For more information, see the page on high-performance audio, and also check out this SO answer: Low-latency audio playback on Android

Android: OpenSL lowest possible latency

It seems the device I am testing on, the Galaxy S5 does not have android.hardware.audio.low-latency. Which means that openSL cannot use fast track with it and will result in high latency. This is really surprising because the device is pretty new so it should support a new feature such as this. But despite doing everything required to have low latency in my app, it will have high latency on the device I am testing on.

From the android ndk openSL docs:
"These improvements are available via OpenSL ES for device implementations that claim feature "android.hardware.audio.low_latency". If the device doesn't claim this feature but supports API level 9 (Android platform version 2.3) or later, then you can still use the OpenSL ES APIs but the output latency may be higher. The lower output latency path is used only if the application requests a buffer count of 2 or more, and a buffer size and sample rate that are compatible with the device's native output configuration."

For anyone wondering if your app is the problem. Be sure to check if the device you are testing on supports this feature. Also check out the Performance section of the (ndk)/docs/opensles/index.html and the links in the question

Android: sound API (deterministic, low latency)

SoundPool is the lowest-latency interface on most devices, because the pool is stored in the audio process. All of the other audio paths require inter-process communication. OpenSL is the best choice if SoundPool doesn't meet your needs.

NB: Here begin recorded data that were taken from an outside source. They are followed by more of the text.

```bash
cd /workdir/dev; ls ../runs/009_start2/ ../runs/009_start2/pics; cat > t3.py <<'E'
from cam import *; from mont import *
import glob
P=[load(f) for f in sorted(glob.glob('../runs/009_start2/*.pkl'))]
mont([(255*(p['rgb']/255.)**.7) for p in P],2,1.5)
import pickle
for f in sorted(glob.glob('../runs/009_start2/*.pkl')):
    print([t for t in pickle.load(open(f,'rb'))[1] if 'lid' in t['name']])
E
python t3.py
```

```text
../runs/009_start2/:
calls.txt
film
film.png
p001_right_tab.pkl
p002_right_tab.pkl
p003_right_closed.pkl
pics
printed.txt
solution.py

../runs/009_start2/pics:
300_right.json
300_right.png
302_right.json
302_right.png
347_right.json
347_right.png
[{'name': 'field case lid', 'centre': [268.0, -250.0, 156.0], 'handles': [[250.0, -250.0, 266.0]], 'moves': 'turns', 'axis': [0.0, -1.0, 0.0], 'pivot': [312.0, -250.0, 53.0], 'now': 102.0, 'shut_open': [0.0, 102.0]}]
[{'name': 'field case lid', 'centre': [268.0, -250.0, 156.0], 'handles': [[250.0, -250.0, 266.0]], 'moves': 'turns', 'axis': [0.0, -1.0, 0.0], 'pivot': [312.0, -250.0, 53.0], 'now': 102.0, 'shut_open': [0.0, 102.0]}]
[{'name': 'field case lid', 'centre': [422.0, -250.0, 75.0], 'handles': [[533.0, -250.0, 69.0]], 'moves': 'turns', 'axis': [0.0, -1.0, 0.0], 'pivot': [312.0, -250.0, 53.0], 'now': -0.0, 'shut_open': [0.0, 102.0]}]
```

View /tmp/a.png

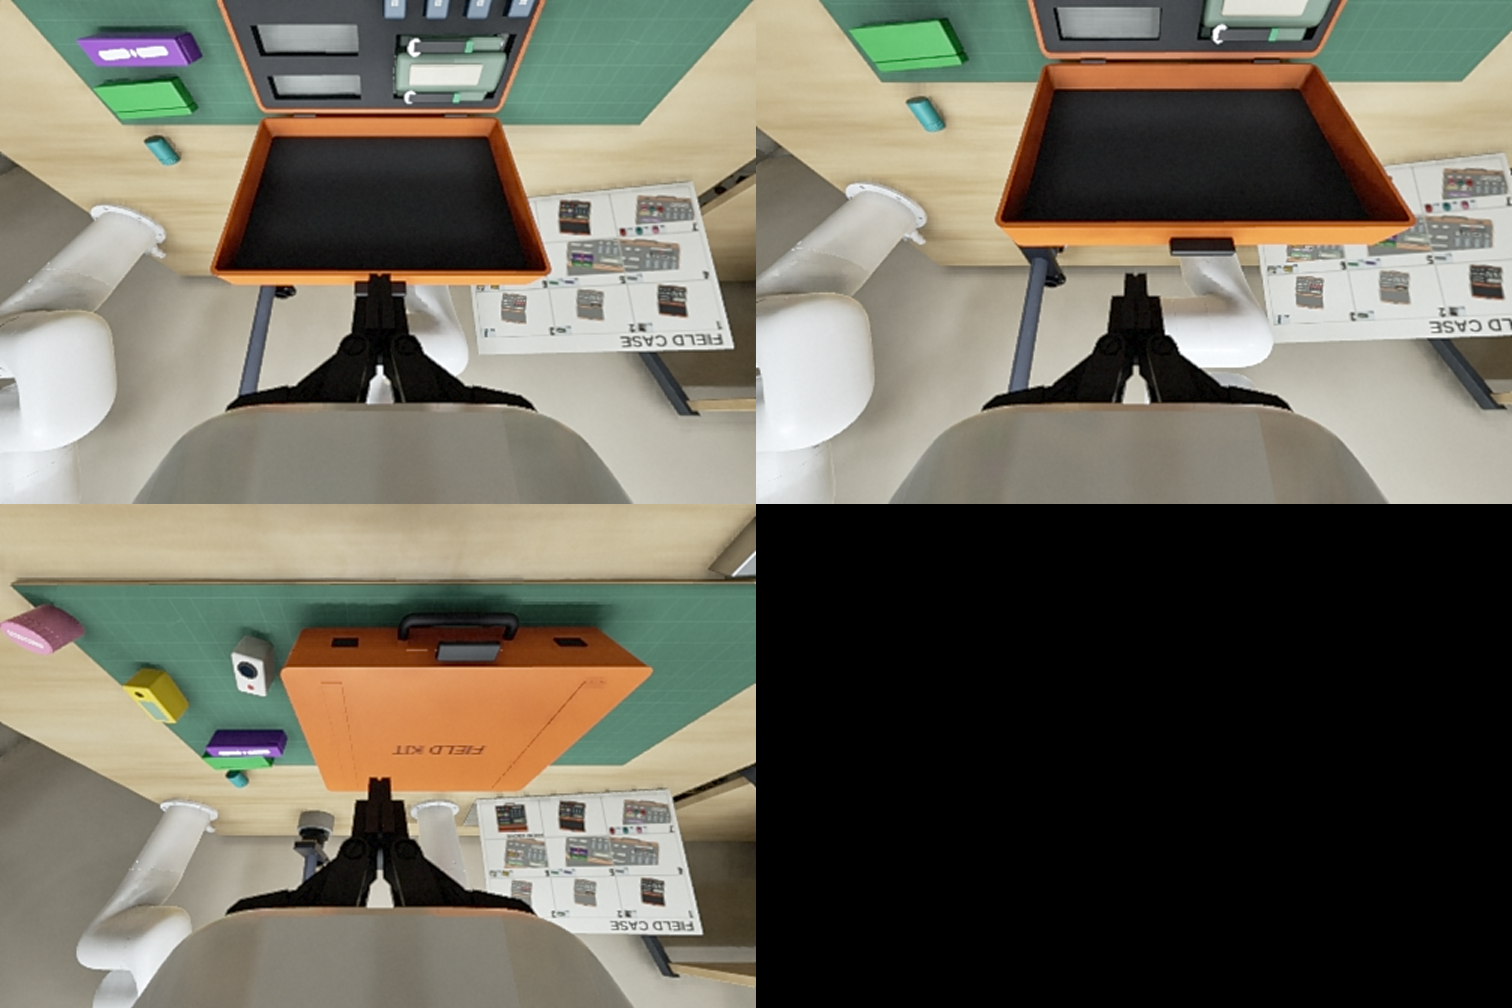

Why OpenSL? AudioTrack and OpenSL have similar latencies, with one important difference: AudioTrack buffer callbacks are serviced in Dalvik, while OpenSL callbacks are serviced in native threads. The current implementation of Dalvik isn't capable of servicing callbacks at extremely low latencies, because there is no way to suspend garbage collection during audio callbacks. This means that the minimum size for AudioTrack buffers has to be larger than the minimum size for OpenSL buffers to sustain glitch-free playback.

On most Android releases this difference between AudioTrack and OpenSL made no difference at all. But with Jellybean, Android now has a low-latency audio path. The actual latency is still device dependent, but it can be considerably lower than previously. For instance, http://code.google.com/p/music-synthesizer-for-android/ uses 384-frame buffers on the Galaxy Nexus for a total output latency of under 30ms. This requires the audio thread to service buffers approximately once every 8ms, which was not feasible on previous Android releases. It is still not feasible in a Dalvik thread.

This explanation assumes two things: first, that you are requesting the smallest possible buffers from OpenSL and doing your processing in the buffer callback rather than with a buffer queue. Second, that your device supports the low-latency path. On most current devices you will not see much difference between AudioTrack and OpenSL ES. But on devices that support Jellybean+ and low-latency audio, OpenSL ES will give you the lowest-latency path.